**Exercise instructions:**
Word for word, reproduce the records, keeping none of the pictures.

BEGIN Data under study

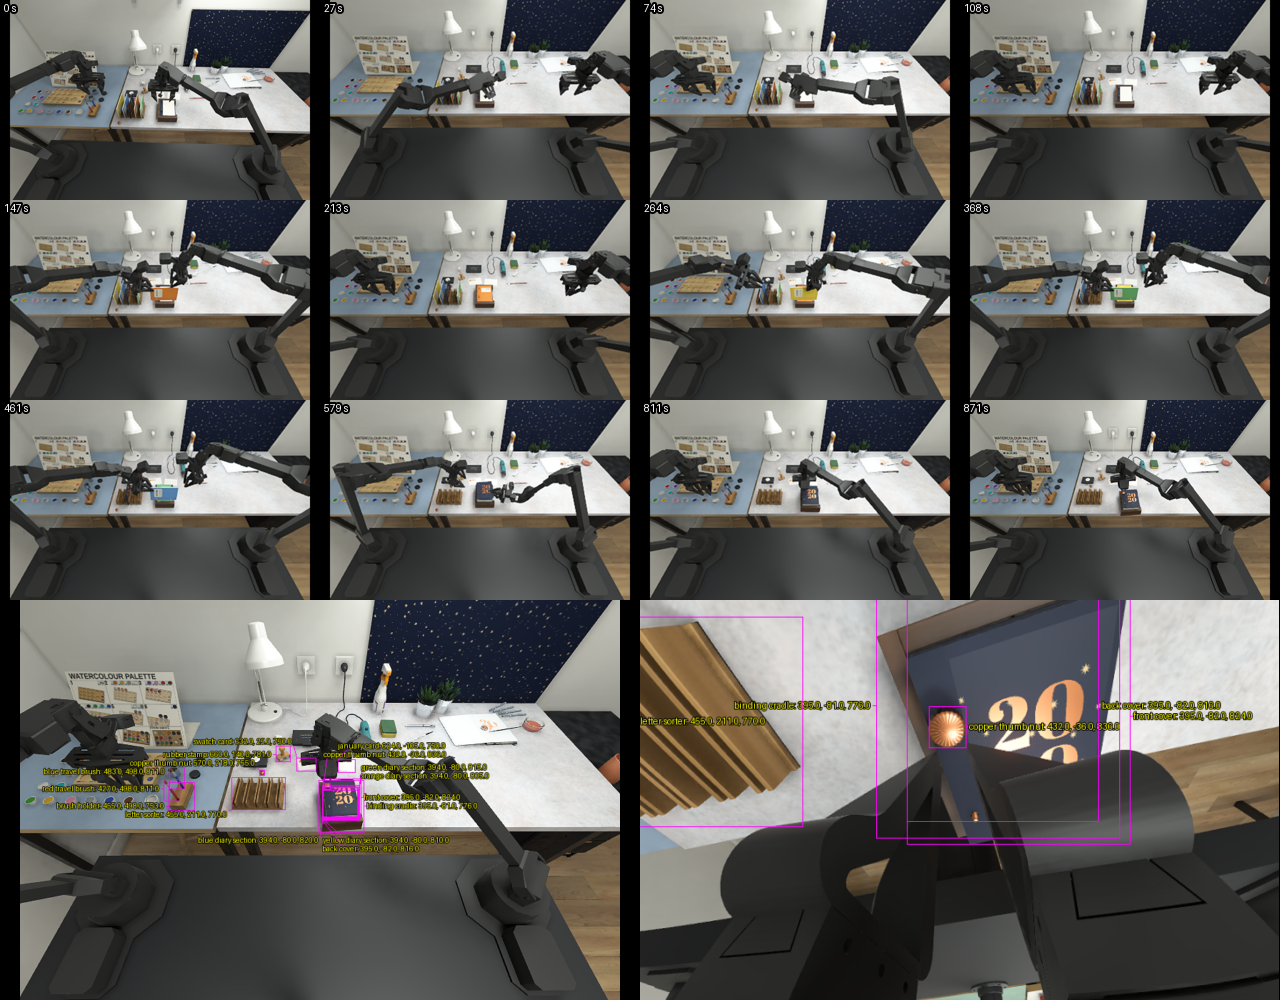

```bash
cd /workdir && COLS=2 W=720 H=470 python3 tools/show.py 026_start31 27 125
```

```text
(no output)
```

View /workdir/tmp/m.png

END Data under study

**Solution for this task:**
```bash
cd /workdir && COLS=2 W=720 H=470 python3 tools/show.py 026_start31 27 125
```

```text
(no output)
```

View /workdir/tmp/m.png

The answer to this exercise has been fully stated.